If you’ve moved recently, you know how disorienting it can be. All the basics of urban American life — the grocery store, the gas station, your coffee shop, emergency pet clinic, dry cleaners — have to be rediscovered, re-evaluated and the best routes to them figured out. So I’ve spent most of my time working out the logistics of partial residency in San Jose, which is exponentially more difficult when you factor in terriers. Just for example, Oscar and Lucy are city dogs and Sonoma dogs. They’ve seldom been exposed to green manicured lawns. San Francisco doesn’t have them and Sonoma has scrub and tough native grasses that grow wild and turn brown the minute the rains stop. So the dogs have been wild to christen every beautifully manicured and landscaped lawn that we pass on our walks. From the absence of dogs in the neighborhoods around here and the evil glances I can see from behind curtains as we walk by, I would guess it’s not cool to let dogs poo on lawns. So the big challenge has been to find doggie relief areas that are a doable walk even at 5AM and 11PM and have enough trashcans that I can scoop poop without walking through town carrying full poop bags. We’re still working on it, but we have discovered that a really fast ten minute walk can get us to one of two schools — although the terriers aren’t used to holding it that long and we’re still having emergency stops off various curbs. So far Oscar and Lucy aren’t liking Abraham Lincoln High School’s grounds as much as they do those of Herbert Hoover Middle School. But it may be a respect thing. Hoover is one of our least favorite Presidents, so we don’t mind pooing on his lawn — even if he does have lovely historic Moorish Revival buildings. To get to either, we also walk by the gardens of the Rosicrucian Egyptian Museum, Temple and Planetarium. We aren’t quite sure who the Rosicrucians are — some sort of vaguely Masonic secret society — but we are a little awed by their recreation of the Temple of Karnak and all the statues of Egyptian gods they have scattered around the grounds.

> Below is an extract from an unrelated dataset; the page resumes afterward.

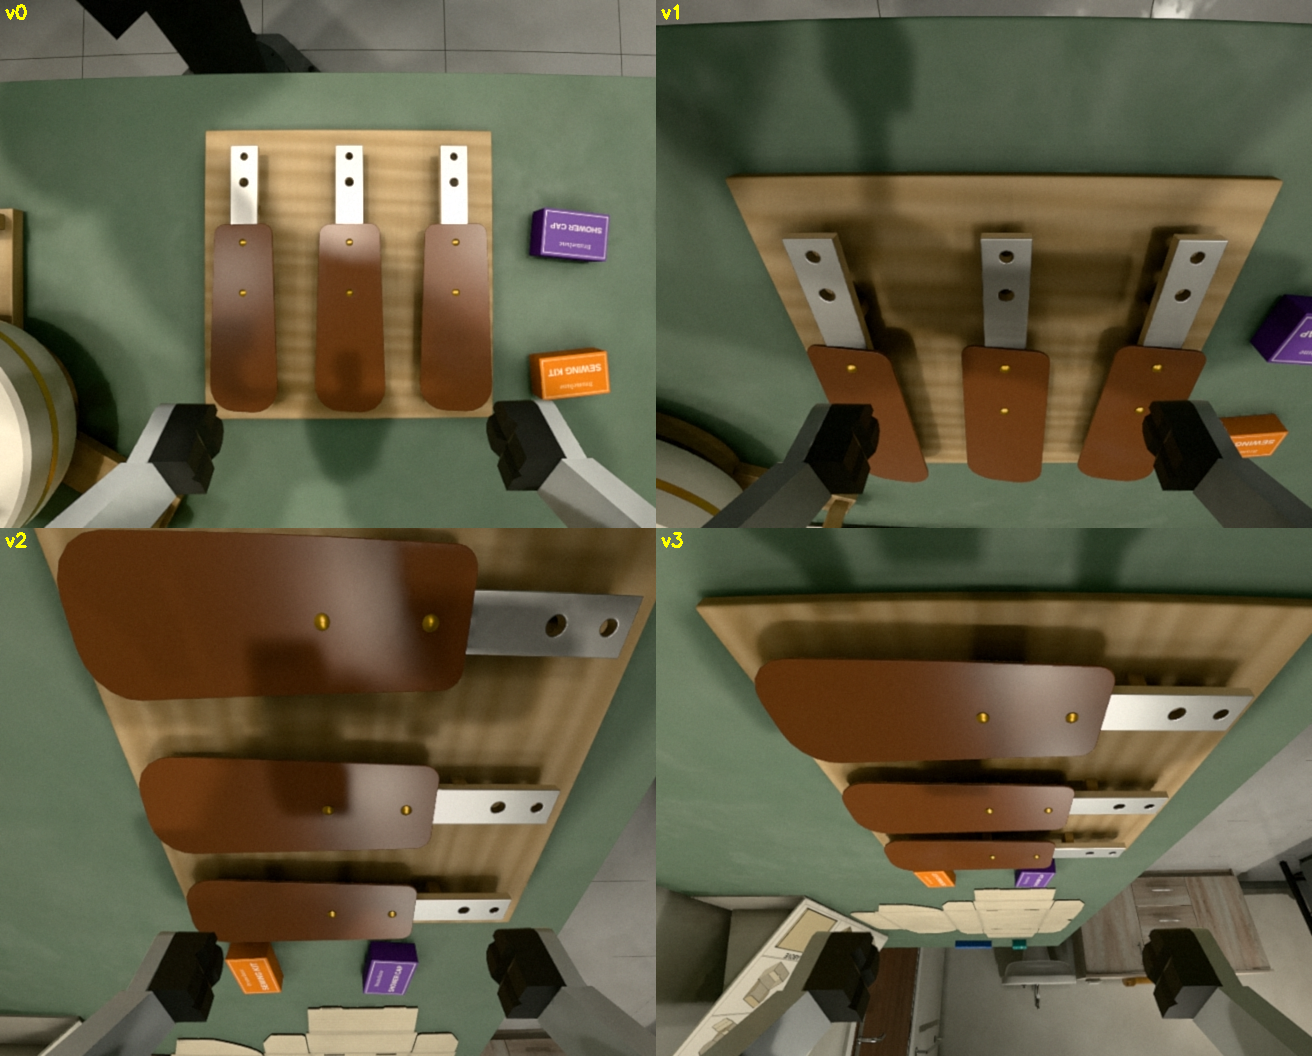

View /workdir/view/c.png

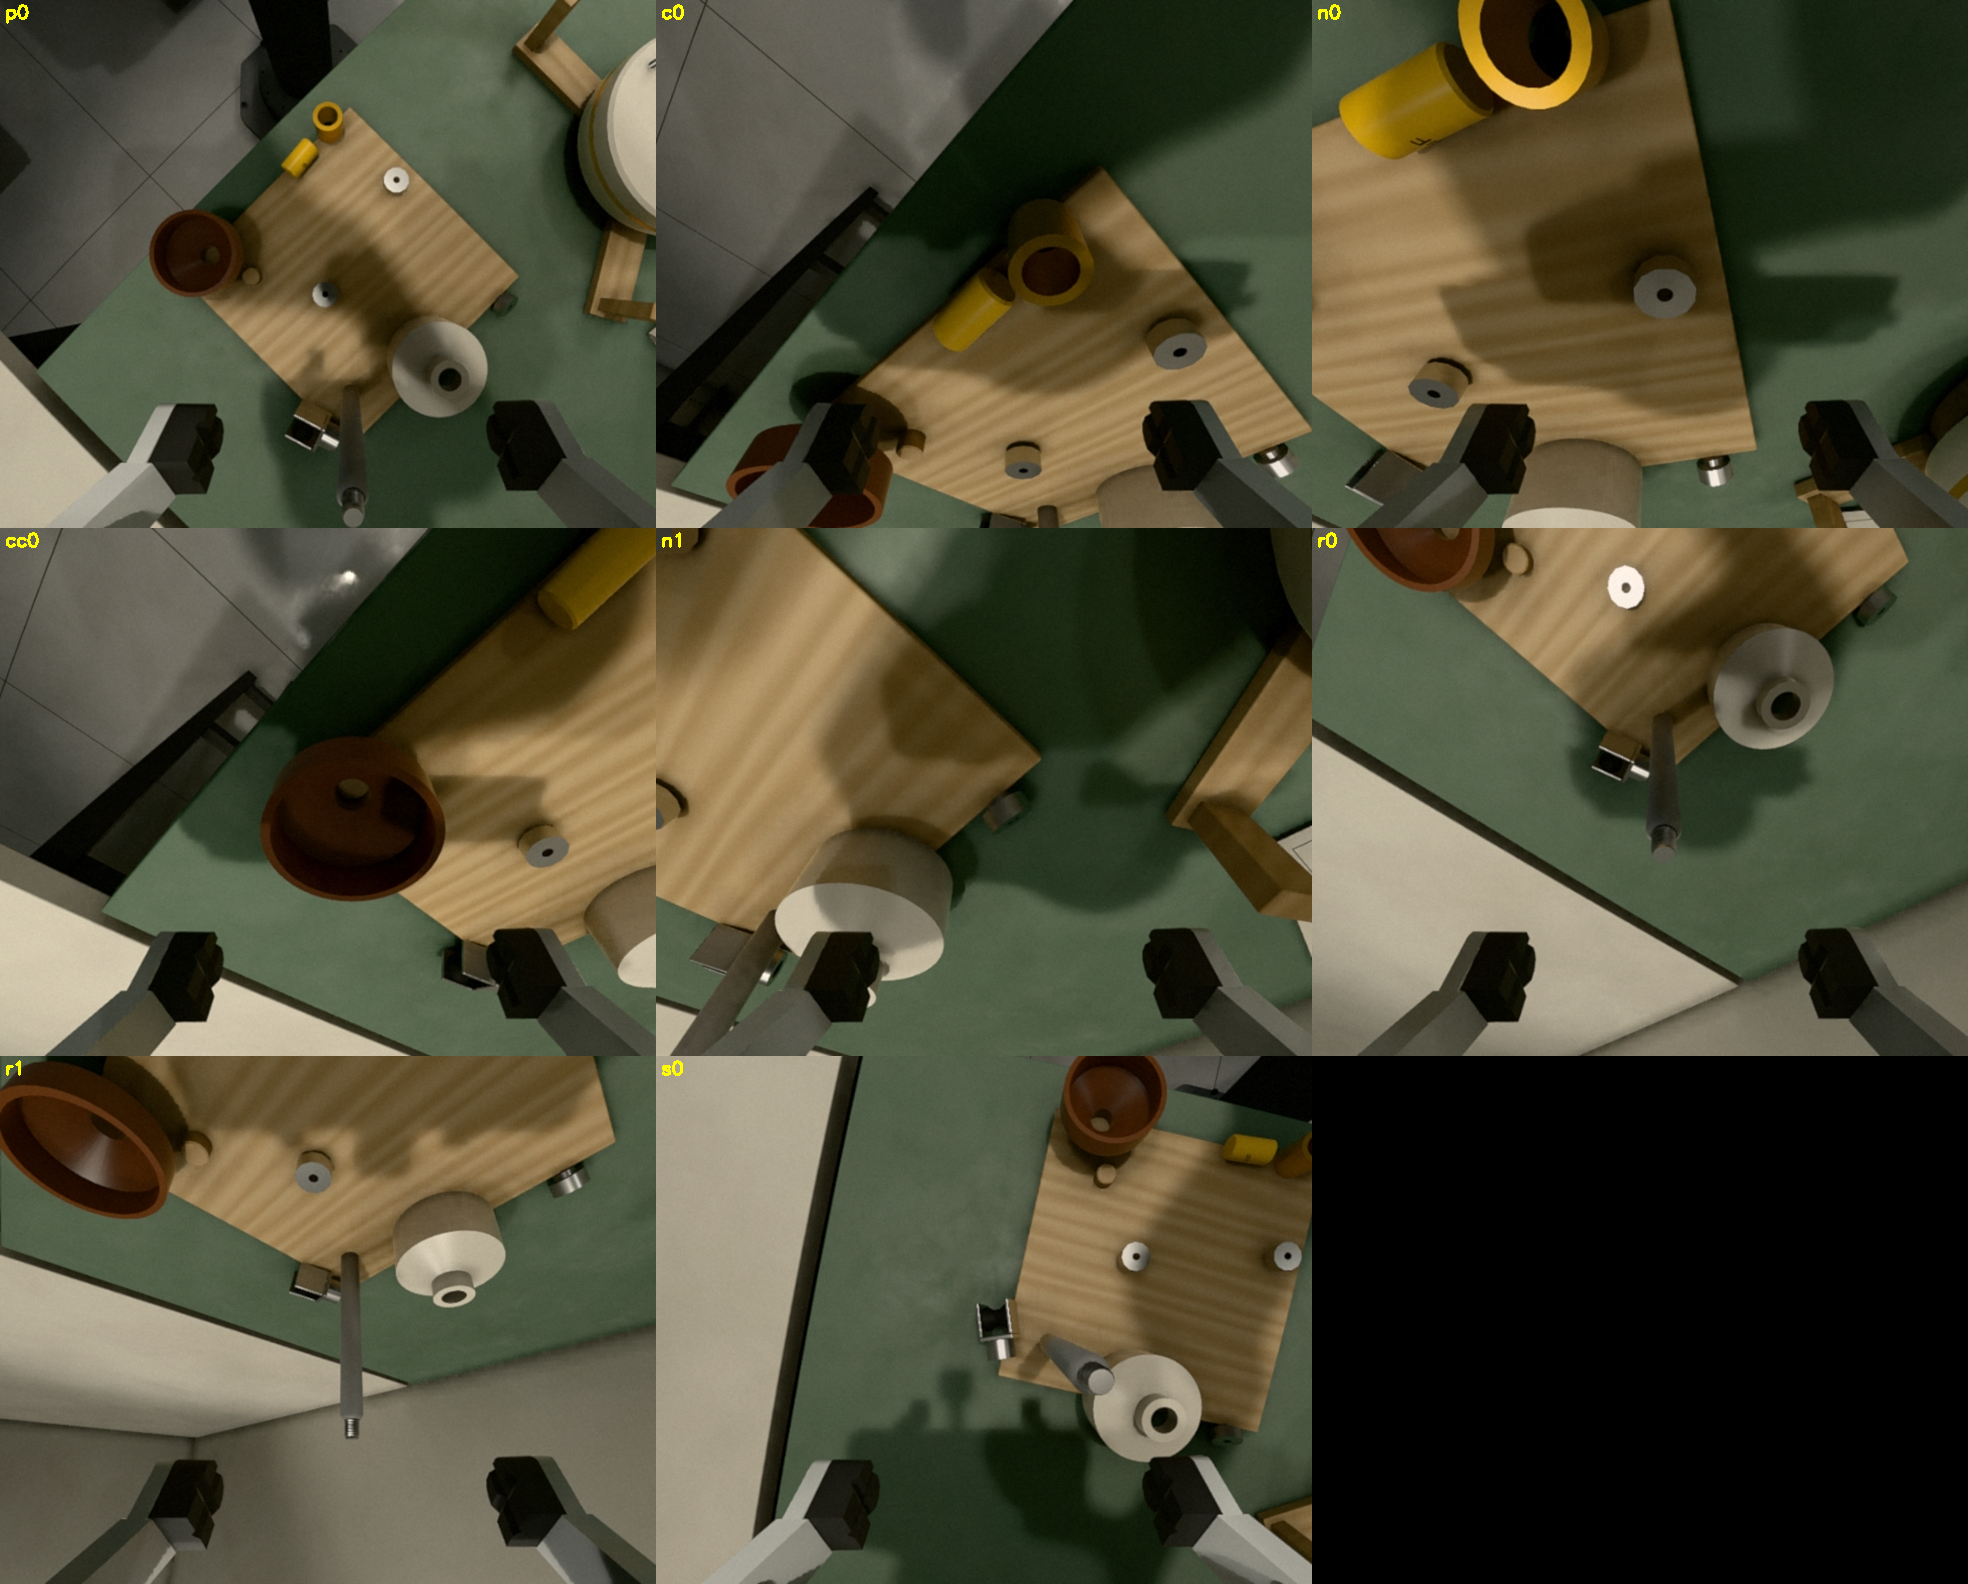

Yes, we now have a complete paradigm shift. Andy has gone from clocking up to three hours driving per day to a commute so short his coffee is still hot when he gets to work. And the terriers and I now seem to be constantly on freeways. Even though the vines are dormant right now, there is still plenty to do in Sonoma that requires one or two visits per week. And somehow the times I need to get to Sonoma always seem to coincide with when I’ve been in San Jose. Good thing I drive a Prius because the three of us are burning up the asphalt.
So that’s why I’ve been hard to find lately. But I shouldn’t be difficult to spot now you know where to look. Wherever you are on a Bay Area freeway between Sonoma, San Francisco and San Jose, you’ll probably see me pass by. I’m the one in the red Prius filled with forgotten treasures scavenged from the backs of closets. Just look for the full crew of terriers.